I’ve been to a party at the home of Nobel laureate. I don’t think the catering included PBJs, though.
I’m not sure that that’s quite the best approach for brand-new undergrads just out of high school. There’s a lot of equipment that you wouldn’t even know what it was without explanation, a lot more that you might know what it was but with no idea how to use it, and a lot of really cool experiments that I wouldn’t expect undergrads to think of to do. My favorite was using an ordinary machinist’s ruler marked in millimeters to measure the wavelength of a laser to within a nanometer: All you really need for that is the ruler, the laser, some paper, a pencil, and tape, but I wouldn’t expect very many people to figure that one out from scratch.

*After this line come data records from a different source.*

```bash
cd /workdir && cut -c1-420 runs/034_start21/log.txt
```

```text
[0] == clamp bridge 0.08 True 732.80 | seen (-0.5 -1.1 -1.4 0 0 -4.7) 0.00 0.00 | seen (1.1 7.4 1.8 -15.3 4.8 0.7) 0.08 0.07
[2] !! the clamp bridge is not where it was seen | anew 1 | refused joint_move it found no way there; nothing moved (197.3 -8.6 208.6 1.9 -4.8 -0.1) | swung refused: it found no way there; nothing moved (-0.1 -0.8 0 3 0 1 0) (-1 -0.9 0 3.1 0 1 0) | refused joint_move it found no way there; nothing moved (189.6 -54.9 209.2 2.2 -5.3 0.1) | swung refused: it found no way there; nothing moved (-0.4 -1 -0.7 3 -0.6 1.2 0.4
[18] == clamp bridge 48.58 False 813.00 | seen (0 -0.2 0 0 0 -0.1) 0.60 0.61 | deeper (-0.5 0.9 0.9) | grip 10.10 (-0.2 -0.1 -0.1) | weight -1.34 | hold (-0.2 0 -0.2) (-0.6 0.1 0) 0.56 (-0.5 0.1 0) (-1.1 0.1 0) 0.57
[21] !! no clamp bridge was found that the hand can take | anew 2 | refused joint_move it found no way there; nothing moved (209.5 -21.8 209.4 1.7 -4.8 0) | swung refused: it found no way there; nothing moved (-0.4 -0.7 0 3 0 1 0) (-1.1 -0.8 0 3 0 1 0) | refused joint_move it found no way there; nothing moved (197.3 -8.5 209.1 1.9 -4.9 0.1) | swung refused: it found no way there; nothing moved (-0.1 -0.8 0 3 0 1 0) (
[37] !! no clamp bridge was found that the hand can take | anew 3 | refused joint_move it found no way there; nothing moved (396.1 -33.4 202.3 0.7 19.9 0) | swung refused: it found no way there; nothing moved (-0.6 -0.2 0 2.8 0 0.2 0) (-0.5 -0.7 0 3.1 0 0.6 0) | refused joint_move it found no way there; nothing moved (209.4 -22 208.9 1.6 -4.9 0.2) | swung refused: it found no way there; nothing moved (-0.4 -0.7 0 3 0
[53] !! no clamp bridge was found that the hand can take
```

That could be a worst-case scenario, but it wasn’t in the case I’m describing. IIRC, this was basic Newtonian physics, in a lab that Newton himself would have loved to play in. There were no particle accelerators here. It was delightful because it was like kindergarten for grownups – here are a bunch of toys, play with them and show us what you’ve learned!
The only students who wouldn’t be delighted by that opportunity were those who were uninterested in the class and more interested in football and chasing girls, and those students were not in that program.
I know exactly what you mean. Nothing new about this - in the movie “Real Genius” the evil professor has a TV series called “Everything.”
It’s too bad you got misled. That was not my impression at all. I had a lot more access to faculty than the undergrads in the state school I went to for grad school did - and it was a very good school. It was pure numbers.
My senior year I took a grad level class in computer architecture, which changed my life, and led me to what I did my research on. We also got talks by Bob Noyce and Gordon Bell. To a class of about 30 tops.
A UCSB professor got a Nobel with two other guys for discovering OLEDs. He started a company which was bought by Dupont and hired me. He wasn’t around much at that point but I did very briefly meet him.
When I wanted to talk to The Professor (job titles are different here), I never got past the secretary. I think the professor would have been glad to talk to me, but his secretary was a self-important git who saw it as her job to increase his value by scarcity.
Now you know who the important person in the department was. A friend of mine at MIT was officially majoring in math, but he was awful at it, and was failing everything. He wanted to go into polsci. The secretary of the Math department did a deal where they passed him on the proviso that he never take another math class.
He became a lawyer, a high power one.
I saw MInsky right after my car got stolen, and the secretary in the AI Lab asked how she could get her car stolen too. Maybe that helped. (In Cambridge getting your car stolen was pretty easy.)